Jonathan Hogg <jonathan at onegoodidea.com> writes:

> On 28/1/2002 3:56, in article 83sn8rgmc7.fsf at panacea.canonical.org, "Kragen
> Sitaker" <kragen at pobox.com> wrote:
> 
> > The Python of this is len(open('foo.txt').readlines()) --- not as
> > Englishy, and therefore not as easy to learn to read, but not any
> > harder to learn to write, I think.
> 
> This missed my point pretty completely I'm afraid. You've introduced a few
> new hard-to-grasp concepts such as objects, members, argument-less function
> application, sequences, length as a function.

I don't think you need to understand most of these things to learn to
write code like the above, although it will help at the point that you
start defining your own functions.  You need to know the following:

open('foo.txt') names the opened file "foo.txt".
x.readlines() gives us a list of the lines in a text file x.
len(x) gives us the length of the list x.

That's the same amount of memorization you need for AppleScript.

> My point was not that this sort of stuff is hard to learn, but that it has
> to be learnt. It doesn't match the terms and concepts people use in their
> normal lives.

People can't simply use the terms they use in their everyday lives to
write AppleScript.  They can use them to *read* AppleScript, but
writing it is a different matter.  Consider the following variations:

    give me the count of the lines of file 'foo.txt'
    get the count of lines of file foo.txt
    get the number of lines of file foo.txt
    get the count of the lines of file 'foo.txt'
    get the number of lines of document foo.txt
    get the number of lines of foo.txt
    get the number of foo.txt's lines
    get how many lines of file foo.txt
    get the number of lines in file foo.txt

AppleScript still requires ridiculous amounts of rote memorization,
and while its terms may match the terms people use in their everyday
lives, it only uses some of those terms, and they don't mean exactly
what they mean in everyday life.

> To take a single part of your implementation: 'len(<sequence>)'. Consider
> this for a second. 'len' is clearly an abbreviation of 'length'. Why?

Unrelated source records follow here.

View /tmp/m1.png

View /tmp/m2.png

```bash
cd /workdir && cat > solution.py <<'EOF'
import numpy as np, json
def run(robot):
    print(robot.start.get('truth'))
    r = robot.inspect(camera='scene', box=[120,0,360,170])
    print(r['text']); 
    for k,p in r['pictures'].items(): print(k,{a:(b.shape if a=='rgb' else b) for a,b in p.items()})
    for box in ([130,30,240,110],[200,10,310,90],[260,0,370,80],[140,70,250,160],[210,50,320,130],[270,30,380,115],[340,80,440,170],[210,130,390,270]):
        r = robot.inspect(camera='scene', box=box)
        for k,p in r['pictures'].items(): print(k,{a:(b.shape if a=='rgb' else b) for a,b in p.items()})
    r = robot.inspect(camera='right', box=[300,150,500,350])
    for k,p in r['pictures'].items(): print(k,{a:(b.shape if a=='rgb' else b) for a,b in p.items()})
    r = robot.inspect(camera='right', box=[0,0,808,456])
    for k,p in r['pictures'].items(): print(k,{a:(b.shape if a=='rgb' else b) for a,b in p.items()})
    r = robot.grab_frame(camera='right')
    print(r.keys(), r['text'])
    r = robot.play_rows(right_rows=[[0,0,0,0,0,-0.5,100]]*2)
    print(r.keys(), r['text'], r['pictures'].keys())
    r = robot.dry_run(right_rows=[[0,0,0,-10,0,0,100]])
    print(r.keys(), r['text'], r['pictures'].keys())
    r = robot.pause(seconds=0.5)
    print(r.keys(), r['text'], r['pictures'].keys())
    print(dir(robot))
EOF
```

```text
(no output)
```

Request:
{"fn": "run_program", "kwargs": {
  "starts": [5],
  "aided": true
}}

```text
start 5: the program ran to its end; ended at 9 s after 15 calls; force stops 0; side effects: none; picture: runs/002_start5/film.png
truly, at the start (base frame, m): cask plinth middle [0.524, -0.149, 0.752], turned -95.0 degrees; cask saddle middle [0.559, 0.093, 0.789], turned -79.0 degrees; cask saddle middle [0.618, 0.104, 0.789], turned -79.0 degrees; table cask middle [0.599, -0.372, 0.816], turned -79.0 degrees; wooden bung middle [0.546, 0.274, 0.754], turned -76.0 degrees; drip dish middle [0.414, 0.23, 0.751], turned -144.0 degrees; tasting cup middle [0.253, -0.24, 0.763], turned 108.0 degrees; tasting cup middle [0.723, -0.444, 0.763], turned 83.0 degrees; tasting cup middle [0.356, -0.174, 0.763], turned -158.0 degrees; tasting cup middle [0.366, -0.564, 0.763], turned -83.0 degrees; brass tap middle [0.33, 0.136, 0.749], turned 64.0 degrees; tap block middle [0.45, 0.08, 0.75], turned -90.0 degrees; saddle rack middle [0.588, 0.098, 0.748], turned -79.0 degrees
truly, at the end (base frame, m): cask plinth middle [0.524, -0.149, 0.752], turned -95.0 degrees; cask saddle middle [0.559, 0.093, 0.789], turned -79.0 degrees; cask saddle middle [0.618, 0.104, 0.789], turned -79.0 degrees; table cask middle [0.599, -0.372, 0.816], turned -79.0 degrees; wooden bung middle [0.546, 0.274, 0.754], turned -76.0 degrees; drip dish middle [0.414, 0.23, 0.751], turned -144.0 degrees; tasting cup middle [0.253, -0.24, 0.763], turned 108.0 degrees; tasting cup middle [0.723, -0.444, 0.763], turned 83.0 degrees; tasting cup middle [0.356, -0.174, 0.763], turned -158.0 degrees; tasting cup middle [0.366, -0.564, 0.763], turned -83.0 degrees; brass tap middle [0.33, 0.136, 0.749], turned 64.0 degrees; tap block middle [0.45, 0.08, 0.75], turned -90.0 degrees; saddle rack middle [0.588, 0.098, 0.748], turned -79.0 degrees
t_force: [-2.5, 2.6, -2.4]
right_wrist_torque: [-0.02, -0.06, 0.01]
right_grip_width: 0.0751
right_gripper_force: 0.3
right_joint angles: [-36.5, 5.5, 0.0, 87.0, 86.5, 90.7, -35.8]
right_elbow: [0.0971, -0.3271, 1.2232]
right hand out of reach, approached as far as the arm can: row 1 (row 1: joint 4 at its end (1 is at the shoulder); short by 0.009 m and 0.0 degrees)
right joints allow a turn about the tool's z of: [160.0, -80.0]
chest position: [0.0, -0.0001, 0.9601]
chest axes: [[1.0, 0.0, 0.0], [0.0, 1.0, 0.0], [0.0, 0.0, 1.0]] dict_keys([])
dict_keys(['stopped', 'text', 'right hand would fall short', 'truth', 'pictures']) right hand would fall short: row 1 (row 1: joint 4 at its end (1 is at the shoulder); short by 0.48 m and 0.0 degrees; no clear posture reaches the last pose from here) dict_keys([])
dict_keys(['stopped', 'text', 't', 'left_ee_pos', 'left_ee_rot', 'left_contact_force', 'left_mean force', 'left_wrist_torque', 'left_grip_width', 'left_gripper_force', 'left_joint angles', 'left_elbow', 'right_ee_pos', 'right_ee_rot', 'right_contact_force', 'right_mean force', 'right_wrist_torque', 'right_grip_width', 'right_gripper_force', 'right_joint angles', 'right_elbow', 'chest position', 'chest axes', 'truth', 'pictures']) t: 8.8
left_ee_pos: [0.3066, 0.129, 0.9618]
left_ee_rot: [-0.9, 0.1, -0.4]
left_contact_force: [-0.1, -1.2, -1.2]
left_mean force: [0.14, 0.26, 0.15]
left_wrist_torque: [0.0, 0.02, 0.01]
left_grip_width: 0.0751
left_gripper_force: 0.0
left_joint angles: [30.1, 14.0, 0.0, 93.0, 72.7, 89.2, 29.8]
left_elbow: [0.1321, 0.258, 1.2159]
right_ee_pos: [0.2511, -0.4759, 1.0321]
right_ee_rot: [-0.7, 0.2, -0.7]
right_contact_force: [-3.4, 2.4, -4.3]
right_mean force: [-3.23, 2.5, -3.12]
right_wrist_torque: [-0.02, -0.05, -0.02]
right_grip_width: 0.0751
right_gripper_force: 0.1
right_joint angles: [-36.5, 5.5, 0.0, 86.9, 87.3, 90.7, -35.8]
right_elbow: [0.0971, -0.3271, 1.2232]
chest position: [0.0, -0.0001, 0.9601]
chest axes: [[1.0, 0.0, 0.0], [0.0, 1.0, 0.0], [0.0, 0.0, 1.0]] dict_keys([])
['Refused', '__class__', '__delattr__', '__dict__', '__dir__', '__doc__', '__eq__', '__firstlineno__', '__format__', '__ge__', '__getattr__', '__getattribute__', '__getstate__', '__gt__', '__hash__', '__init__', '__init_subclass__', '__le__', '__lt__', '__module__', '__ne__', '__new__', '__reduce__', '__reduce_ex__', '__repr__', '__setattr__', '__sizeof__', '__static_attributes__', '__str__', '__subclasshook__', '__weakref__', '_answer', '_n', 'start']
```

What
> was wrong with 'length'? Now, we're applying 'length' to a sequence to get
> the number of items in it. How does this make sense?

These are problems, but they are not problems AppleScript solves.

> 'length' isn't something that you do, it's an attribute that
> something has. 'count' is something that you do. Since when did
> someone 'length the items in a sequence'?

Not to put too fine a point on it, but most people don't read f(x) as
"do f to x".  They read it as "<intimidating mathematical formula>" or
"f of x".  "sin" isn't something you do, either --- it's an attribute
that an angle has.

Python does have the problem that it has three different ways to ask
for an attribute of an object:
    len(x)
    x.len
    x.len()

> > The real point you make above is that functional programs are simpler
> > than procedural ones, but that shouldn't be news to anyone.  The only
> > debates over functional programming are (a) can functional programs
> > run fast enough? and (b) can people understand functional programs
> > dealing with abstract concepts?
> 
> No. That's not the point I was making.

That may not have been the point you intended to make, but you did
succeed in making it quite clearly.

> AppleScript is not a functional language,

Your AppleScript example was a functional expression, and that was the
major difference between it and your Python sample.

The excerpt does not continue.